Es sangen die Finken und Rotkehlchen, es zwitscherten die Zeisige, die Baumblätter raschelten leise und seidig, irgendwo am Stadtrande blies ein Schäfer, vom Ufer der Watarakscha, wo die Fabrik lag, tönten Menschenstimmen herüber und schwebten langsam durch die helle Stille. Irgend etwas schnappte zu, Natalia erhob, zusammenzuckend, den Kopf, – über ihr, auf einem Apfelbaum, hing eine Vogelfalle, ein Zeisig zappelte zwischen den dünnen Ruten.
»Wer fängt hier Vögel? Etwa Nikita?«
Irgendwo knackte ein trockener Ast.
Als sie ins Haus zurückkehrte und in das Zimmer der Mutter hineinsah, lag diese mit nach oben gewendetem Gesicht wach da. Sie hob erstaunt die Augenbrauen und schob die eine Hand unter den Kopf.
»Wer ist da … Was hast du ?« fragte sie beunruhigt, sich auf dem Ellenbogen aufrichtend.
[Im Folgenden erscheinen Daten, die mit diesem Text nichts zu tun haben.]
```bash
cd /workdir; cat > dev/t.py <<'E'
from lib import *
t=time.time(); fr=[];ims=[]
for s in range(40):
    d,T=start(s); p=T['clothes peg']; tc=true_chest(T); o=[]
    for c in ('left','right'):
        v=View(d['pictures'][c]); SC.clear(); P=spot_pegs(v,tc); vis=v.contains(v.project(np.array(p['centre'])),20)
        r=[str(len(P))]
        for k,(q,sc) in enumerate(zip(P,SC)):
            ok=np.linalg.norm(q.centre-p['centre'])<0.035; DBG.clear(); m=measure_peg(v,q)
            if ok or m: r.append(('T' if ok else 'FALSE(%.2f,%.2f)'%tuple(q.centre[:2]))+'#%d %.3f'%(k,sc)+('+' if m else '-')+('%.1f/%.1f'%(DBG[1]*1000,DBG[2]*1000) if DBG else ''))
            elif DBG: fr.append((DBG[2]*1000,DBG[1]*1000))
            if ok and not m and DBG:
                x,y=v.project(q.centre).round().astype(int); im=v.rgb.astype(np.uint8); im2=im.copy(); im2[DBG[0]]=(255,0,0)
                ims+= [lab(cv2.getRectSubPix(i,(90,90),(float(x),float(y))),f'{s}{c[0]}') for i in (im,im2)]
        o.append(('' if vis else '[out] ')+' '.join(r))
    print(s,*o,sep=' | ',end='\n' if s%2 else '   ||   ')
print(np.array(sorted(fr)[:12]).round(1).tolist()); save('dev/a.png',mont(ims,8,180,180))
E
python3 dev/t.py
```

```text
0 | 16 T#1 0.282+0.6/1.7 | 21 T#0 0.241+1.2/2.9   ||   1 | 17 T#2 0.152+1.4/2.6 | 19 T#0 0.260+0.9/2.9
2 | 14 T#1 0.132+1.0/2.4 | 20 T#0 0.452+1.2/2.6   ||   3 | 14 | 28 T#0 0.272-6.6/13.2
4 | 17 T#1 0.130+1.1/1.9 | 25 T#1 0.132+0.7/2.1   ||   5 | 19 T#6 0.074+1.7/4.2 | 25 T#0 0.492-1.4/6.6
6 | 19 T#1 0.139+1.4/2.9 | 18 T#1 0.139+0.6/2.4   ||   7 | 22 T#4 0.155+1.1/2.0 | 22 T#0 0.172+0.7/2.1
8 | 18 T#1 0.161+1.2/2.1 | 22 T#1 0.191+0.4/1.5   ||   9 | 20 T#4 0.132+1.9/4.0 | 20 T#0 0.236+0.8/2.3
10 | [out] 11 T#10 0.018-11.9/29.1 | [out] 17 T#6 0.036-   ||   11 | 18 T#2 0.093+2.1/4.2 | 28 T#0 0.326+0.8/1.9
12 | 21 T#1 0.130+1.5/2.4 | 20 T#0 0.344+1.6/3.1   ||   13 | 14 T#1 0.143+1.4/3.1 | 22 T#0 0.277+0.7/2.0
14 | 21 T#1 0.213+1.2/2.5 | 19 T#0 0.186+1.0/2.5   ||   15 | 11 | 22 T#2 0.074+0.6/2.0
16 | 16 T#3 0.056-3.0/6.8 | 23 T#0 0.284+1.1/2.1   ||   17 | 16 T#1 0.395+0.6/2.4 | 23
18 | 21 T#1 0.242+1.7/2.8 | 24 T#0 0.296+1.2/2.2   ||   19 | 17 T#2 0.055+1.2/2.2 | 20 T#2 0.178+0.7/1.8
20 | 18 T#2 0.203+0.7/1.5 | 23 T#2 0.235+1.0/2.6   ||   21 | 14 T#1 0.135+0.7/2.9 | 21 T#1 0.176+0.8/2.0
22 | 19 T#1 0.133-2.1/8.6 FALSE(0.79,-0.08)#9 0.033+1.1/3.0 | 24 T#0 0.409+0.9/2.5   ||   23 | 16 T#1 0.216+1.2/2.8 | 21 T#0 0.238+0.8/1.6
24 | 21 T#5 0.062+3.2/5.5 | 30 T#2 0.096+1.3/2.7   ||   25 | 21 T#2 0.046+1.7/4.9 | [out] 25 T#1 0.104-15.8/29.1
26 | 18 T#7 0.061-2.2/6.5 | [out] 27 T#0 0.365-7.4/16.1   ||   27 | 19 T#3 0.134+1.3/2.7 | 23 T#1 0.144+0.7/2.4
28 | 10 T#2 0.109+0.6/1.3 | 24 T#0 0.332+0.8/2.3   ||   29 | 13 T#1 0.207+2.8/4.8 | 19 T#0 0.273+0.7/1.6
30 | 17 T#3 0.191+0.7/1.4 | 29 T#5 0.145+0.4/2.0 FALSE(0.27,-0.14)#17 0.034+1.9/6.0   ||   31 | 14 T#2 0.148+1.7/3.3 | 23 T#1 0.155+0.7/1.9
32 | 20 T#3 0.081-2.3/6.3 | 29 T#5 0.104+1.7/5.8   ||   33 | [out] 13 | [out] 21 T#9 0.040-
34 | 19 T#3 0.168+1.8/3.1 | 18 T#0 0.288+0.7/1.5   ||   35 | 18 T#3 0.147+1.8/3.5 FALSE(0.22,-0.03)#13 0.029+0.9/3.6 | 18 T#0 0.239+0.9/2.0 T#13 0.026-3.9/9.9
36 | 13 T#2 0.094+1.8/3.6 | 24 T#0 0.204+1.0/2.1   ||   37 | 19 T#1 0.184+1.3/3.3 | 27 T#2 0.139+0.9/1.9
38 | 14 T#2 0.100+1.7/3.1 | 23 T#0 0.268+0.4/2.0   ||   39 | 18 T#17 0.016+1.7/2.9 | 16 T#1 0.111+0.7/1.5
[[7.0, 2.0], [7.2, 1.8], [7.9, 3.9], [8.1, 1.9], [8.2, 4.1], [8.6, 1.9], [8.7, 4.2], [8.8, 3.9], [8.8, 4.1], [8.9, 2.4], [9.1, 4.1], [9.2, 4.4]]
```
»Nichts! Hier habe ich dir Johannisbeeren zum Tee gepflückt.«
Auf dem Tisch neben dem Bett lag eine große, fast leere Karaffe mit Kwas, der über das Tischtuch gegossen war, der Stöpsel lag auf der Erde. Die strengen, hellen Augen der Mutter waren von bläulichen Schatten umringt, aber nicht von Tränen verschwollen, wie Natalia erwartet hatte; die Augen selbst erschienen dunkler, sie hatten sich vertieft und ihr sonst etwas hochmütiger Blick erschien heute fremd, kam aus der Ferne, war zerstreut.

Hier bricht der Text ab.